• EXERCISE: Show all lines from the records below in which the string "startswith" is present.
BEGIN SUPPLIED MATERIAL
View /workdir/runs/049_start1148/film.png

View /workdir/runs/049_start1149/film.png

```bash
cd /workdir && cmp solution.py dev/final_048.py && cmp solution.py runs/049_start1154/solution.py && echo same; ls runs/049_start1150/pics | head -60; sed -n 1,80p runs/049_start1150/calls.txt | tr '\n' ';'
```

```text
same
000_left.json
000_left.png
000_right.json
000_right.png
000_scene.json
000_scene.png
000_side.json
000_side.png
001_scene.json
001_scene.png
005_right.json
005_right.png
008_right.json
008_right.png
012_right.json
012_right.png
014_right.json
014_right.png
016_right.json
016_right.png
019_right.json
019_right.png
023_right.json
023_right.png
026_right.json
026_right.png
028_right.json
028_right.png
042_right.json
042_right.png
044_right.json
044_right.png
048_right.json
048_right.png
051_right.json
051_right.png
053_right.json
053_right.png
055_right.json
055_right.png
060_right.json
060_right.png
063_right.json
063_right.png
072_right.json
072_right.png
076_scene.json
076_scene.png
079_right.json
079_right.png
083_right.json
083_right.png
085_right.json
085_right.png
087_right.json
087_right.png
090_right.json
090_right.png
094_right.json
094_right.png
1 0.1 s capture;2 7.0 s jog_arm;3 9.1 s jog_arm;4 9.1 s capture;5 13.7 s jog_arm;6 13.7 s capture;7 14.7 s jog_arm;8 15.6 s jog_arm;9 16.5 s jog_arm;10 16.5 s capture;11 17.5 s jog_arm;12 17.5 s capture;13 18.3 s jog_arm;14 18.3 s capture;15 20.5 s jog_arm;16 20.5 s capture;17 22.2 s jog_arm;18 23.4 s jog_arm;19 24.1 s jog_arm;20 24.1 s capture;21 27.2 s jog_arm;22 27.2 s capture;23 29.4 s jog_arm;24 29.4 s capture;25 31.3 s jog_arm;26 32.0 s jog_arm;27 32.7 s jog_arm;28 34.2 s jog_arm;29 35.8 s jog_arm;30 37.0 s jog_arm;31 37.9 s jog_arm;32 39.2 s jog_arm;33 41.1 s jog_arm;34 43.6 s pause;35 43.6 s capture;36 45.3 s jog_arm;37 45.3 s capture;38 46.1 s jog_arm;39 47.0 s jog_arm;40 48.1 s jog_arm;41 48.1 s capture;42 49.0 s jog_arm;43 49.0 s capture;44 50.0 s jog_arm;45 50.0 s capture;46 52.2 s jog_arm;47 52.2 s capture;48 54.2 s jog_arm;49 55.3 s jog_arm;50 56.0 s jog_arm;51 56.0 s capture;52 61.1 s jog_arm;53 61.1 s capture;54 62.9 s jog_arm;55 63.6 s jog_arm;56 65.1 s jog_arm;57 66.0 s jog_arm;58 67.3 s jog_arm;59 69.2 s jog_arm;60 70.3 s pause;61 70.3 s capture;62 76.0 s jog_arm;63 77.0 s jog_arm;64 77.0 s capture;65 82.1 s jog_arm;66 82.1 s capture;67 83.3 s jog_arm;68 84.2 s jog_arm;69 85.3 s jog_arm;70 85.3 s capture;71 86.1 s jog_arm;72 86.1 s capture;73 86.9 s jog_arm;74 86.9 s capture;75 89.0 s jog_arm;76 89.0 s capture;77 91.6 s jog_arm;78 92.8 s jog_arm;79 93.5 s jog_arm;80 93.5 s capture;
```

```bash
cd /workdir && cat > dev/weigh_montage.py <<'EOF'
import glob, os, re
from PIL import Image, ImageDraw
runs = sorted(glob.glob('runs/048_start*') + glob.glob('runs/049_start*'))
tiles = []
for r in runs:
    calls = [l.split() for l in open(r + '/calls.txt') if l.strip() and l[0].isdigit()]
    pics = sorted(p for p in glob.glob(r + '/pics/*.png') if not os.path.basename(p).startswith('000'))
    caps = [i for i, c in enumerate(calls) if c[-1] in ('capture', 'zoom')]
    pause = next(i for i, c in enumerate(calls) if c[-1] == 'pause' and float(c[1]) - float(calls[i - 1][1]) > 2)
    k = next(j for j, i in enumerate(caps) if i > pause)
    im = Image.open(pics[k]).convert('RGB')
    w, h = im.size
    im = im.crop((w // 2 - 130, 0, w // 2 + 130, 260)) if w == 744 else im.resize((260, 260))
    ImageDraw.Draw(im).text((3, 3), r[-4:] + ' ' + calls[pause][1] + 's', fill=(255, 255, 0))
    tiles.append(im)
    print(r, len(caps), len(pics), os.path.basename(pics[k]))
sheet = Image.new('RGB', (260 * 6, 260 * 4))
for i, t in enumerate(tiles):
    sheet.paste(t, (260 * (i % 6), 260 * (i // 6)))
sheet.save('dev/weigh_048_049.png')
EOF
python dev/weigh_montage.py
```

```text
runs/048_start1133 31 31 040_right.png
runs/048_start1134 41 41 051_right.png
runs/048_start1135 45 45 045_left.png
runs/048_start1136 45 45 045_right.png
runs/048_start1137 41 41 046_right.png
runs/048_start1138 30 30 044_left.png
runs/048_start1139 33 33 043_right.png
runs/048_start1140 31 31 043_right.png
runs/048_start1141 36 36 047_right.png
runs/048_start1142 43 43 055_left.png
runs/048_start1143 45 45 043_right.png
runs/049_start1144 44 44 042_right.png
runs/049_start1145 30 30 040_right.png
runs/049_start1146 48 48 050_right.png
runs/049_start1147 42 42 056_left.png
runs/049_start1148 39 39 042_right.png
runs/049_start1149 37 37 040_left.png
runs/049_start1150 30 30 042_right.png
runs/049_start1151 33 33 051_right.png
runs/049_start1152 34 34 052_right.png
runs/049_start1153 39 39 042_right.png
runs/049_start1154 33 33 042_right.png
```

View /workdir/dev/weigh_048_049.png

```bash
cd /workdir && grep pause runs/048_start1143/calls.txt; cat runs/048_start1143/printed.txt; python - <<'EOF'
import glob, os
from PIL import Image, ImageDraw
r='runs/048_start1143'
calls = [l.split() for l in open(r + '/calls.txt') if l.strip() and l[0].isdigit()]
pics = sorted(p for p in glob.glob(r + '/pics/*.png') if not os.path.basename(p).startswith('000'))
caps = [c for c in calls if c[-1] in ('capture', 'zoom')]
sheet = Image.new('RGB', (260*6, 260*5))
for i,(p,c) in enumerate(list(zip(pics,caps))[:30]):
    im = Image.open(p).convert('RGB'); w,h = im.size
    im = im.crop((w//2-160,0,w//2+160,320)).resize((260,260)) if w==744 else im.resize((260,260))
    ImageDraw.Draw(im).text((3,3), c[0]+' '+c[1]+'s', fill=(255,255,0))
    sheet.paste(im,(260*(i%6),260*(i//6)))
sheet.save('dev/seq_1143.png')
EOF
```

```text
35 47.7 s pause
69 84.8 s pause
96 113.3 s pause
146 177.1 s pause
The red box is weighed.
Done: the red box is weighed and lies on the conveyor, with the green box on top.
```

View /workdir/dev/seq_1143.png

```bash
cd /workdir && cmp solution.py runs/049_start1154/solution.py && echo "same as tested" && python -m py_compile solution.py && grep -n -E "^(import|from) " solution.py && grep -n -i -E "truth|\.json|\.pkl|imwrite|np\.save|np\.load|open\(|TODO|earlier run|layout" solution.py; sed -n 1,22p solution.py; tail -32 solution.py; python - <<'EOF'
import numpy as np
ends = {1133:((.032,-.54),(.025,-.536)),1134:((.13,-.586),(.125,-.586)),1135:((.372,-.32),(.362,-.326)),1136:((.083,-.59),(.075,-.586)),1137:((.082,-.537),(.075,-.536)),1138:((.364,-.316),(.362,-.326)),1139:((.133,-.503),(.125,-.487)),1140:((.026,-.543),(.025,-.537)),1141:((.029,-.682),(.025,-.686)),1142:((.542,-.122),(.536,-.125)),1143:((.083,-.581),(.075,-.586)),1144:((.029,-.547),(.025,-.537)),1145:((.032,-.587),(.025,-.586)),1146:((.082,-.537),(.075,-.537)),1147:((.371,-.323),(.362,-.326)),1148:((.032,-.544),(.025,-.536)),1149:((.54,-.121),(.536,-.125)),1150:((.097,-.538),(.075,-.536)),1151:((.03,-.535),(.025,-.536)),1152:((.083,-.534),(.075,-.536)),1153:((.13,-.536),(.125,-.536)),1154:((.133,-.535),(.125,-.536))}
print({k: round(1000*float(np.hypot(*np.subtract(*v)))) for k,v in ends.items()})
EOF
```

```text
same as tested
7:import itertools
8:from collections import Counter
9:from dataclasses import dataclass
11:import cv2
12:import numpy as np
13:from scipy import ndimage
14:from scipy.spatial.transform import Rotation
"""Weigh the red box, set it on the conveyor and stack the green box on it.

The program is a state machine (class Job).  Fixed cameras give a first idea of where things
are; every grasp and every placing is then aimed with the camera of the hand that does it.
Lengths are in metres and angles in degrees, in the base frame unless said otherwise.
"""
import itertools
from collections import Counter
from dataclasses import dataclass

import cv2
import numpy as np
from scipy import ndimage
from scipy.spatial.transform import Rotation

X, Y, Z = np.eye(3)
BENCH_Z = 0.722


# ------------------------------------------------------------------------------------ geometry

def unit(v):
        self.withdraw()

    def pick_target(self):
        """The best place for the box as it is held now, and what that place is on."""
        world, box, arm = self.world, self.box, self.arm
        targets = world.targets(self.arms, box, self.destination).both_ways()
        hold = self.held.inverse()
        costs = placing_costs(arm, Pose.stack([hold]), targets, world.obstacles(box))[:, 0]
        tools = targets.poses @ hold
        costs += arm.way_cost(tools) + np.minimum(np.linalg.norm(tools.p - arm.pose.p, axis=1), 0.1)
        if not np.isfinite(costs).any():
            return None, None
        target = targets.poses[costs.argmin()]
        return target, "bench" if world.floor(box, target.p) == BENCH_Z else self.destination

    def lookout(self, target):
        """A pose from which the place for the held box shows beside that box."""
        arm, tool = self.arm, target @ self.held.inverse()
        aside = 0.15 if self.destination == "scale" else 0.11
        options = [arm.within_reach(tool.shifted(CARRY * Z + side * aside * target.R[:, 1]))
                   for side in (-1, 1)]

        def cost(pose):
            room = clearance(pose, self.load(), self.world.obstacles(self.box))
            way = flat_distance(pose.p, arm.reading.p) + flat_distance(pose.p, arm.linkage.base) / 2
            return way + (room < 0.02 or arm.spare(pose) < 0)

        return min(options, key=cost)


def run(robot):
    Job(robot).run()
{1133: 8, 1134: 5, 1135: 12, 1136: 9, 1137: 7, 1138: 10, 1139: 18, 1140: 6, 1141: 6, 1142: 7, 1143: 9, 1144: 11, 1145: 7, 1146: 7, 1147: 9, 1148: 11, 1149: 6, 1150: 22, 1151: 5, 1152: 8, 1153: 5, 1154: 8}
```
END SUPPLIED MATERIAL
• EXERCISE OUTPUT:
    pics = sorted(p for p in glob.glob(r + '/pics/*.png') if not os.path.basename(p).startswith('000'))
pics = sorted(p for p in glob.glob(r + '/pics/*.png') if not os.path.basename(p).startswith('000'))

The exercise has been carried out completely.